The Doomsday Glacier Is Getting Closer and Closer to Irreversible Collapse
4 months ago
- #Climate Change
- #Antarctica
- #Thwaites Glacier
- The Thwaites Glacier, known as the 'Doomsday Glacier,' is rapidly changing and poses significant uncertainty for global sea level rise predictions.
- Cracks in the eastern ice shelf have increased over the past two decades, weakening its structural stability.
- A study by the International Thwaites Glacier Collaboration (ITGC) details the gradual collapse process, tracking crack formation and propagation from 2002 to 2022.

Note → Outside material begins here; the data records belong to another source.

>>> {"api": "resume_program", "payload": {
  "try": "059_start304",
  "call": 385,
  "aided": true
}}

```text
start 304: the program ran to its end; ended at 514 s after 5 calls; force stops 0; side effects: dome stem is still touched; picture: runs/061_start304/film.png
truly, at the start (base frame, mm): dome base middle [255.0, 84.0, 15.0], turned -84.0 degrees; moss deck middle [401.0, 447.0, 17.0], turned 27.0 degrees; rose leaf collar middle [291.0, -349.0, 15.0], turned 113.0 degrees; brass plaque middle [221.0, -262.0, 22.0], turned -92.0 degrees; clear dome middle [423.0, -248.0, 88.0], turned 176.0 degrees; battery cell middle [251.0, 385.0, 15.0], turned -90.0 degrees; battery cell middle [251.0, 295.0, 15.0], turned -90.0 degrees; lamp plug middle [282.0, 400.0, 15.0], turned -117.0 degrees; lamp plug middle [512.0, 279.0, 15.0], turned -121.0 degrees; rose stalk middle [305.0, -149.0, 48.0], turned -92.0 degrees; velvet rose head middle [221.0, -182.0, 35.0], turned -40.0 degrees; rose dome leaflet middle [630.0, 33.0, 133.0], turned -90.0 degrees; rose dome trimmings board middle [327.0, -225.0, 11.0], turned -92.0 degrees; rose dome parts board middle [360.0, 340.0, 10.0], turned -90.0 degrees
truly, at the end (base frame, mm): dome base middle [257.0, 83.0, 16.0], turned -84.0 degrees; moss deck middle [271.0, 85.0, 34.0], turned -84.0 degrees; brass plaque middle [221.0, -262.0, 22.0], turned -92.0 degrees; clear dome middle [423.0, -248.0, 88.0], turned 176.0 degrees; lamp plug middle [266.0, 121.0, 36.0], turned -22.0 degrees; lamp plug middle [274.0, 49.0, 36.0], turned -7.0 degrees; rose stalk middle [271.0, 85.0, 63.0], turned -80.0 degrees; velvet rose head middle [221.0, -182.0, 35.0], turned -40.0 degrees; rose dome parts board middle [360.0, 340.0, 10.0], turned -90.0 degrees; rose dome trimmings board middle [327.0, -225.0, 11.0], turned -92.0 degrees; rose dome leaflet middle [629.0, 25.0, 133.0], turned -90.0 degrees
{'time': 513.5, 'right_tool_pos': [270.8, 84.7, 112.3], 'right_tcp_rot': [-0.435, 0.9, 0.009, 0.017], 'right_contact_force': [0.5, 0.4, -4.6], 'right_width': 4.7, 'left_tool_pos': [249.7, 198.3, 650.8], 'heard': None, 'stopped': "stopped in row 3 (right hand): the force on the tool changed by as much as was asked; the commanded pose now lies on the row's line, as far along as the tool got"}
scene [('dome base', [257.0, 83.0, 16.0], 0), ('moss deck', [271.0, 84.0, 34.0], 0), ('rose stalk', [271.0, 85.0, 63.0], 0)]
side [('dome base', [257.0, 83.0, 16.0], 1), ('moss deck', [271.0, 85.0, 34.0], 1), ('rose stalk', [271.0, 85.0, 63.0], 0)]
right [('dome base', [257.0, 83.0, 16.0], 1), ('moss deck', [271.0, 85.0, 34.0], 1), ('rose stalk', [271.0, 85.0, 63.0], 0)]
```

- The weakening of the ice shelf occurred in four phases, with crack growth in two stages: long cracks along the ice flow and short cross-flow cracks.

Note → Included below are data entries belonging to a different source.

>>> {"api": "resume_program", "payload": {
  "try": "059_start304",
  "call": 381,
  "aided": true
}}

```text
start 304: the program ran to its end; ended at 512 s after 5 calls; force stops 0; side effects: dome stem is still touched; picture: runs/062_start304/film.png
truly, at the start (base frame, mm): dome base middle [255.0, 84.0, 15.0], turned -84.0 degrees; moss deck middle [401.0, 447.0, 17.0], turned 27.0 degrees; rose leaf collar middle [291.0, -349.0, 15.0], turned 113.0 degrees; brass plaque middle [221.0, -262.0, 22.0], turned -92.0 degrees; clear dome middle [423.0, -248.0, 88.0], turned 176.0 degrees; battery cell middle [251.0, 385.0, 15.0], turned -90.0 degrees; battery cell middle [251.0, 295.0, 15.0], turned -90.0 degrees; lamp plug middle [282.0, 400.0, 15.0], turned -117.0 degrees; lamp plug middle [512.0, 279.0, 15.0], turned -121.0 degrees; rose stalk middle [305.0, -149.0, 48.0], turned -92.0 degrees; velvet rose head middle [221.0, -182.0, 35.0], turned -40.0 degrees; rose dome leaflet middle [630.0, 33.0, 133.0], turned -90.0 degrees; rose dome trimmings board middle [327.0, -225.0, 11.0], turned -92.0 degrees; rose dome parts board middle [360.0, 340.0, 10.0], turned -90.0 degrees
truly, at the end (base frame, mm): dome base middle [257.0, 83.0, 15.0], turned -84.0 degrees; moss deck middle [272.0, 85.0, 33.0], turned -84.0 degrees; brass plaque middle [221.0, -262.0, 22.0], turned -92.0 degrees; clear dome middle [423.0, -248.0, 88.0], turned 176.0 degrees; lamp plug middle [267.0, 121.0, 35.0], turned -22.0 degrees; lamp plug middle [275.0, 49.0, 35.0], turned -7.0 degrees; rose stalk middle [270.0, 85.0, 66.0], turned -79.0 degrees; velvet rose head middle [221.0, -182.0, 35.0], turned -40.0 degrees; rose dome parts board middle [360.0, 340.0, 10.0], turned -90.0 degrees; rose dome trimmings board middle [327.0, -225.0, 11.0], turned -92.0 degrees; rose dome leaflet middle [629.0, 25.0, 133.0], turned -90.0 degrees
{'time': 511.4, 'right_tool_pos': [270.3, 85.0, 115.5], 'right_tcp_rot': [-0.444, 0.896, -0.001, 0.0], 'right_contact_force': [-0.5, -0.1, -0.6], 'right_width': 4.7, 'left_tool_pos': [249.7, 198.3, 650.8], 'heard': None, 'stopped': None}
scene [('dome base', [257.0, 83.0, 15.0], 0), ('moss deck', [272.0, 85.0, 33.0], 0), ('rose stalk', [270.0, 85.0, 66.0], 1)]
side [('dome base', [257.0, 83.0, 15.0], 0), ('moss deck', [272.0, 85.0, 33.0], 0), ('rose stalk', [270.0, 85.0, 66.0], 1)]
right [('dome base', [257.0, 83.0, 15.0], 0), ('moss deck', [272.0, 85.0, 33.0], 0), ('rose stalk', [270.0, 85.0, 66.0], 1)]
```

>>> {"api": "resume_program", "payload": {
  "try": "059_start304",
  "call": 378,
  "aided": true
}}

- Satellite images show the total length of cracks increased from 165 km in 2002 to 336 km in 2021, with a notable increase in small cracks.
- A feedback loop exists where cracks accelerate ice flow, and increased speed generates new cracks, as recorded by GPS devices between 2020 and 2022.
- Structural changes in the shear zone advanced at approximately 55 km per year during the winter of 2020, impacting upstream ice flow.
- The state of tension in the ice shelf has shifted over time, reflecting loss of connection to the anchorage point.
- The deterioration patterns observed could apply to other ice shelves, such as the Wadi Ice Shelf in the western Antarctic Peninsula.
- The Thwaites Glacier's reverse-slope bed makes retreat likely to progress toward irreversible collapse, potentially raising sea levels by about 65 cm.
- Numerical models estimate the ice sheet and shelf will retreat at nearly 1 km per year over the next 40 years.
- The study provides key data for validating numerical collapse models and understanding the future of Antarctic ice shelves.